Identification of nucleopolyhedrovirus that infect Nymphalid butterflies Agraulis vanillae and Dione juno

Dione juno and Agraulis vanillae are very common butterflies in natural gardens in South America, and also bred worldwide. In addition, larvae of these butterflies are considered as pests in crops of Passiflora spp. For these reasons, it is important to identify and describe pathogens of these species, both for preservation purposes and for use in pest control. Baculoviridae is a family of insect viruses that predominantly infect species of Lepidoptera and are used as bioinsecticides. Larvae of D. juno and A. vanillae exhibiting symptoms of baculovirus infection were examined for the presence of baculoviruses by PCR and transmission electron microscopy.

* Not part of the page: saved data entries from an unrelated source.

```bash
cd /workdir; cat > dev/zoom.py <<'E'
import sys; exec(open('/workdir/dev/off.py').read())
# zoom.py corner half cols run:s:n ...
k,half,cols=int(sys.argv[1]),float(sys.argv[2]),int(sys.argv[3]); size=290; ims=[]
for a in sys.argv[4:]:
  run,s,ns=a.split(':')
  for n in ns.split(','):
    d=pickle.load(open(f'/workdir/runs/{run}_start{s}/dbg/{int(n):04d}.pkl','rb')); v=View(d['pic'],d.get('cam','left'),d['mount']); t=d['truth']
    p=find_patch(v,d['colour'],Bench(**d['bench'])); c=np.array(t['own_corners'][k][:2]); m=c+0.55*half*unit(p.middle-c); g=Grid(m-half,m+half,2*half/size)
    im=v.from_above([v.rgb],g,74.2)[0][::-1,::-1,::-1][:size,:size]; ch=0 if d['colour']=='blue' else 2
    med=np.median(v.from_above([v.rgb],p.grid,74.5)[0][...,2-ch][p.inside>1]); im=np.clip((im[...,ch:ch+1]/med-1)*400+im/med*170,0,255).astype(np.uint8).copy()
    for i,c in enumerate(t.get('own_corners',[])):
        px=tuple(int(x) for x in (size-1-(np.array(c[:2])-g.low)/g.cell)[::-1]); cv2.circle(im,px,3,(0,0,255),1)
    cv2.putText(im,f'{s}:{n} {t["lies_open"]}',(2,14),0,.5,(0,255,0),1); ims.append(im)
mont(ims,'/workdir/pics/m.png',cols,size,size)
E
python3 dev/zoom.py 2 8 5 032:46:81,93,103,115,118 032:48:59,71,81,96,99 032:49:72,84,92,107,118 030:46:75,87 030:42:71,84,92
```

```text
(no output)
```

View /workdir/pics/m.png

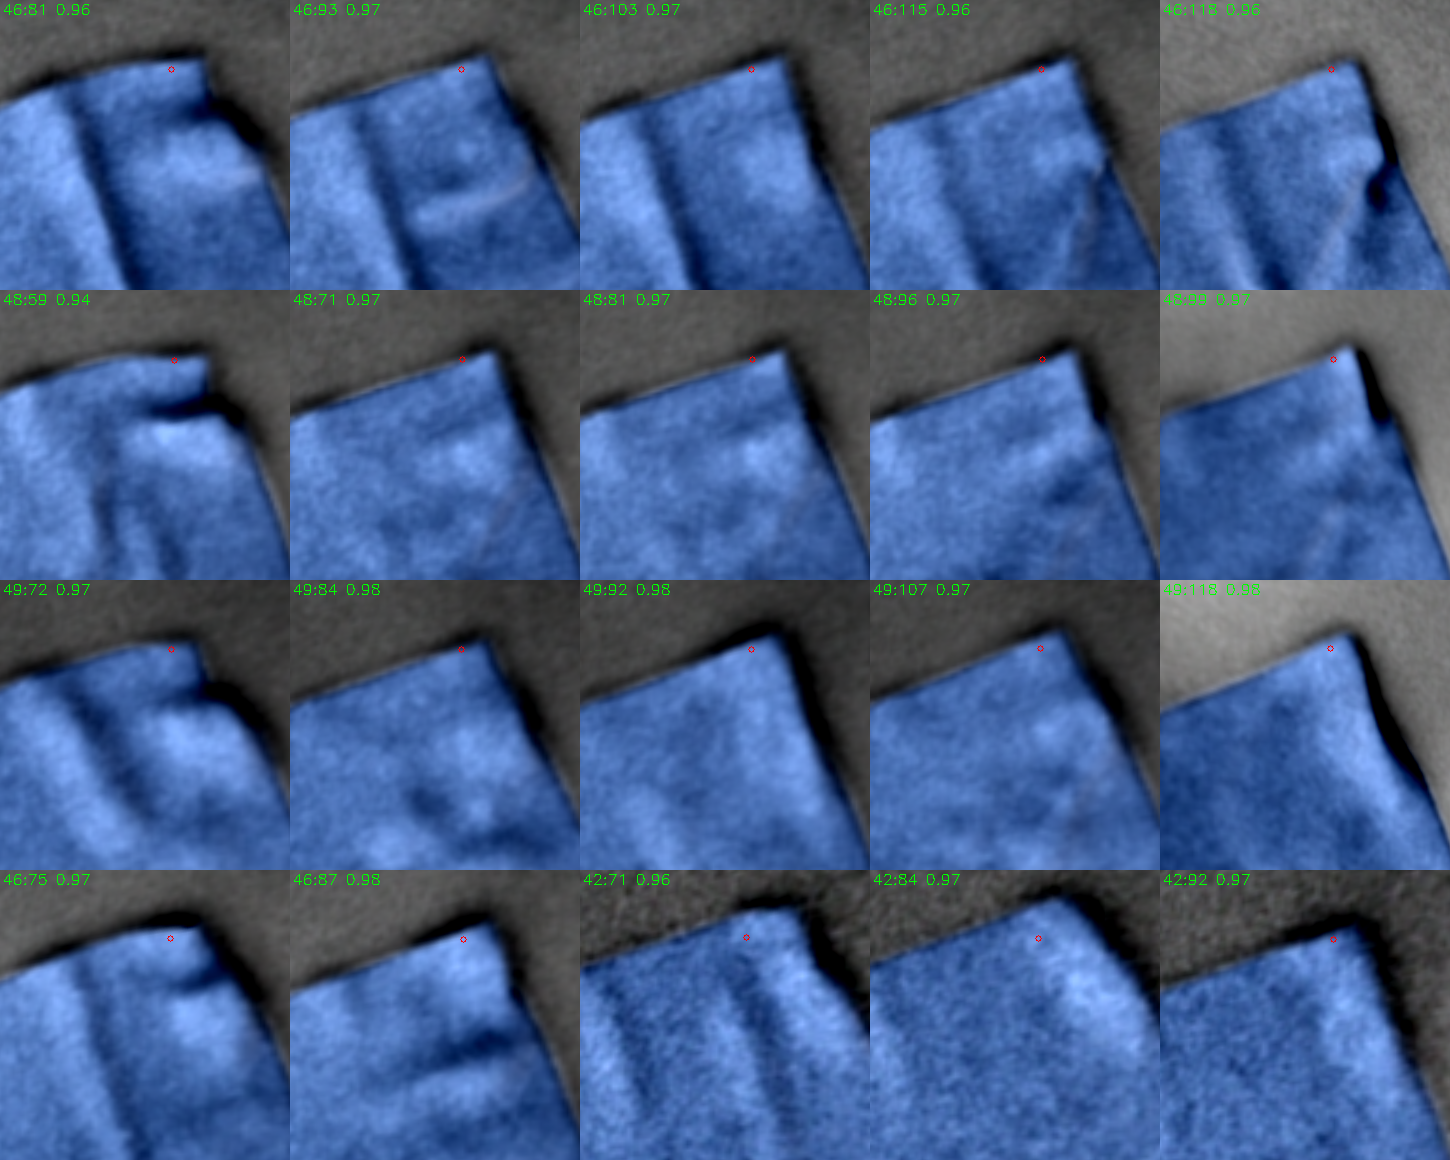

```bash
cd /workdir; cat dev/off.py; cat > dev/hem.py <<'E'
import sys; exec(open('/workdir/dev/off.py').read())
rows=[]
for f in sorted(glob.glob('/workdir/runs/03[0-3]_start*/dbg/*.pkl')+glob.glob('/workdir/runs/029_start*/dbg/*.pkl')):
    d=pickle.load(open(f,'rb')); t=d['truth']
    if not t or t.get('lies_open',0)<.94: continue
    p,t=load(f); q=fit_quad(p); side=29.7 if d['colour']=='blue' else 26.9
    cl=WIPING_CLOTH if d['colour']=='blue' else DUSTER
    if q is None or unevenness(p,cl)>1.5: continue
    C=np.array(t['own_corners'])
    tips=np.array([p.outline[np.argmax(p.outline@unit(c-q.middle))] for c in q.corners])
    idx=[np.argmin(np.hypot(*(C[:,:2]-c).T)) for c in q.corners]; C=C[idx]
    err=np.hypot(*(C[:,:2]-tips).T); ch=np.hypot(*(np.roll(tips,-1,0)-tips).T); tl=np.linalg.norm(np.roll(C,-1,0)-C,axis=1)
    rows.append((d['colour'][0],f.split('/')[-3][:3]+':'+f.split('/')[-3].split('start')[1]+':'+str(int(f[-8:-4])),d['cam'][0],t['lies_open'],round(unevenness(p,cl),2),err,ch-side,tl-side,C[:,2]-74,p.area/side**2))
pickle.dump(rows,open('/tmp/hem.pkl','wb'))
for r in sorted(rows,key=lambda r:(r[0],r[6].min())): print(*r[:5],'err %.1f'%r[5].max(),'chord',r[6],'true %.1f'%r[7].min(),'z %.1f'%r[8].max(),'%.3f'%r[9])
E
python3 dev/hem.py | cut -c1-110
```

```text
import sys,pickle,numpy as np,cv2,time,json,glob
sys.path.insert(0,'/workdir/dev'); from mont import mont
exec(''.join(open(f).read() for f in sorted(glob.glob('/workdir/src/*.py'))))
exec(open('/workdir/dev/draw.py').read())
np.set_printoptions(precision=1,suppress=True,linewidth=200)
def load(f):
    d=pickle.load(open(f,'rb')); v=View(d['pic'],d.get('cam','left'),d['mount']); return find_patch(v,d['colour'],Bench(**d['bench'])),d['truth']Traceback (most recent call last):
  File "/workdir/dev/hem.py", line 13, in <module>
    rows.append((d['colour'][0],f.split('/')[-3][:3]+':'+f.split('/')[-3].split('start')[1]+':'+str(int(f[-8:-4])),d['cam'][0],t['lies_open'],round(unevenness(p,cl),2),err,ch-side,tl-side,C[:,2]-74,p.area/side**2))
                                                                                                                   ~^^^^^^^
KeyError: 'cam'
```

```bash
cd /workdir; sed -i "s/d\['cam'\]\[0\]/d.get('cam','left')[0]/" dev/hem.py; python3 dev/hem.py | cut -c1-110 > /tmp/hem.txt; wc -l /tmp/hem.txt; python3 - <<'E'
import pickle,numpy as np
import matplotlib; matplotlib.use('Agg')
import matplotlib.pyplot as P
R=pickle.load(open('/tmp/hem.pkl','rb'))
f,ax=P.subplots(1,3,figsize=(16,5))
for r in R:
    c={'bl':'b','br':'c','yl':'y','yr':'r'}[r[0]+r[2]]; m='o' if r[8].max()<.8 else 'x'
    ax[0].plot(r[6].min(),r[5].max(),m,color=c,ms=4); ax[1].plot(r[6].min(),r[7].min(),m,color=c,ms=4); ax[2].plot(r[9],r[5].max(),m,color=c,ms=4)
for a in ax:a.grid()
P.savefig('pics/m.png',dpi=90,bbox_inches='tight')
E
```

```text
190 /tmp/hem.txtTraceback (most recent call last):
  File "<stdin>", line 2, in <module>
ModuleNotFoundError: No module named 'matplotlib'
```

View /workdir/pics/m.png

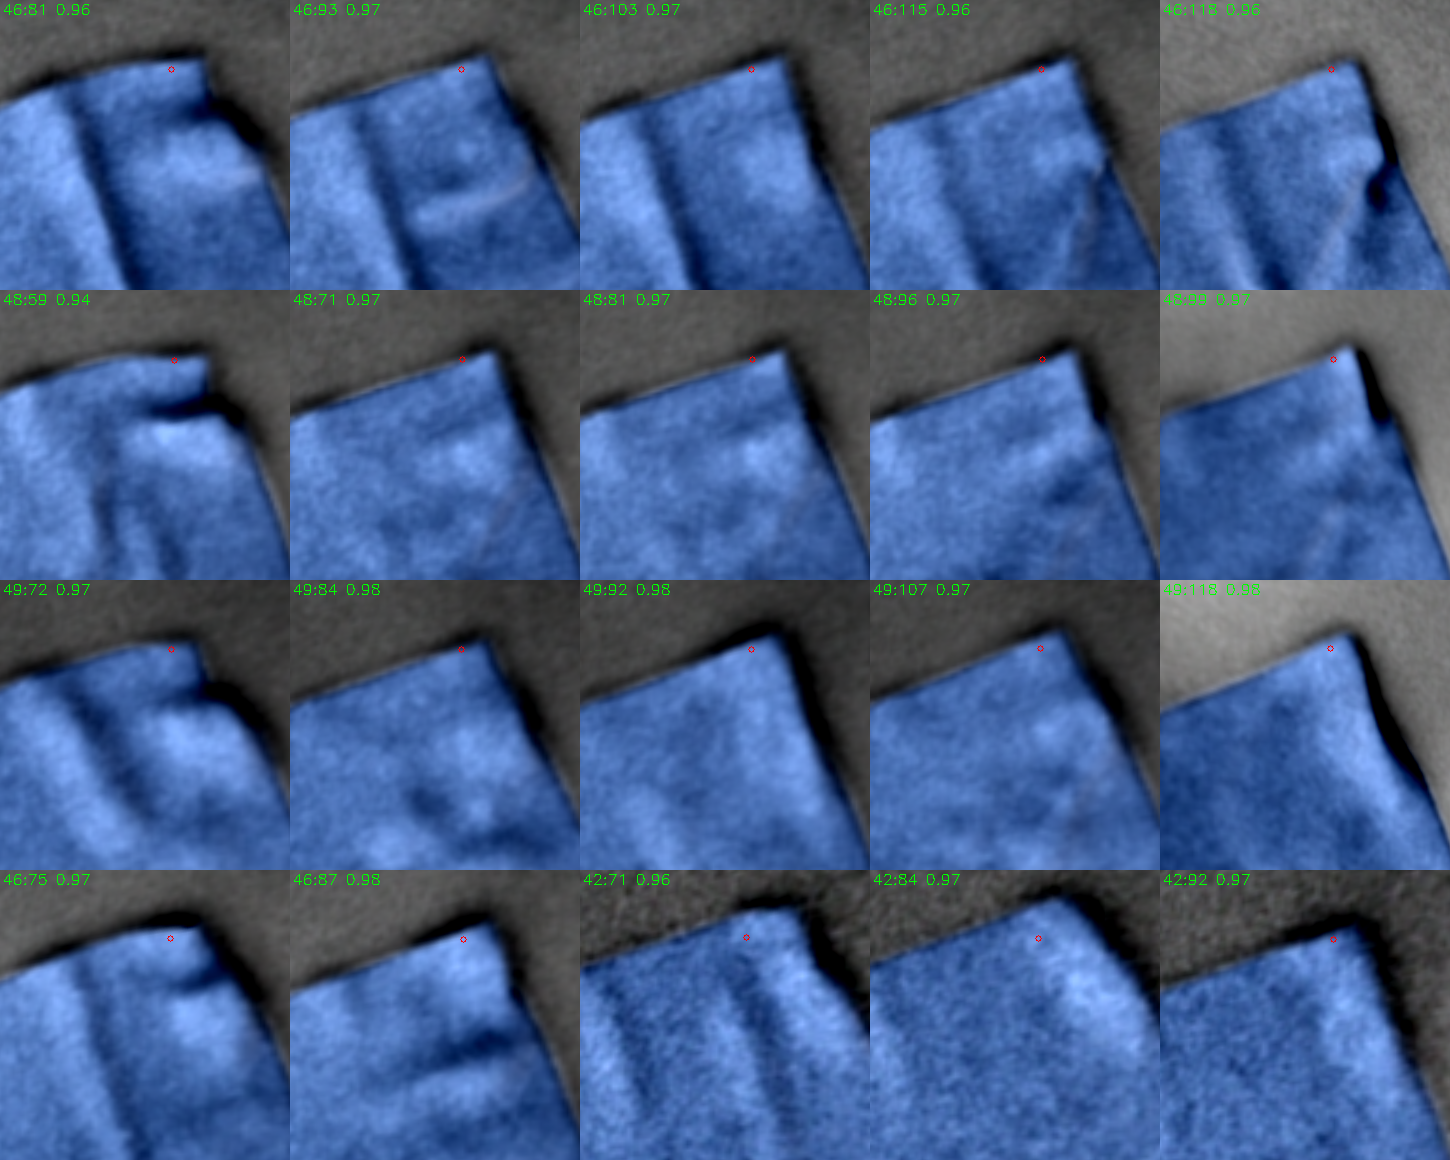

Degenerate primers were designed and used to amplify partial sequences from the baculovirus p74, cathepsin, and chitinase genes, along with previously designed primers for amplification of lef-8, lef-9, and polh. Sequence data from these six loci, along with ultrastructural observations on occlusion bodies isolated from the larvae, confirmed that the larvae were infected with nucleopolyhedroviruses from genus Alphabaculovirus. The NPVs from the two different larval hosts appear to be variants of the same, previously undescribed baculovirus species. Phylogenetic analysis of the sequence data placed these NPVs in Alphabaculovirus group I/clade 1b.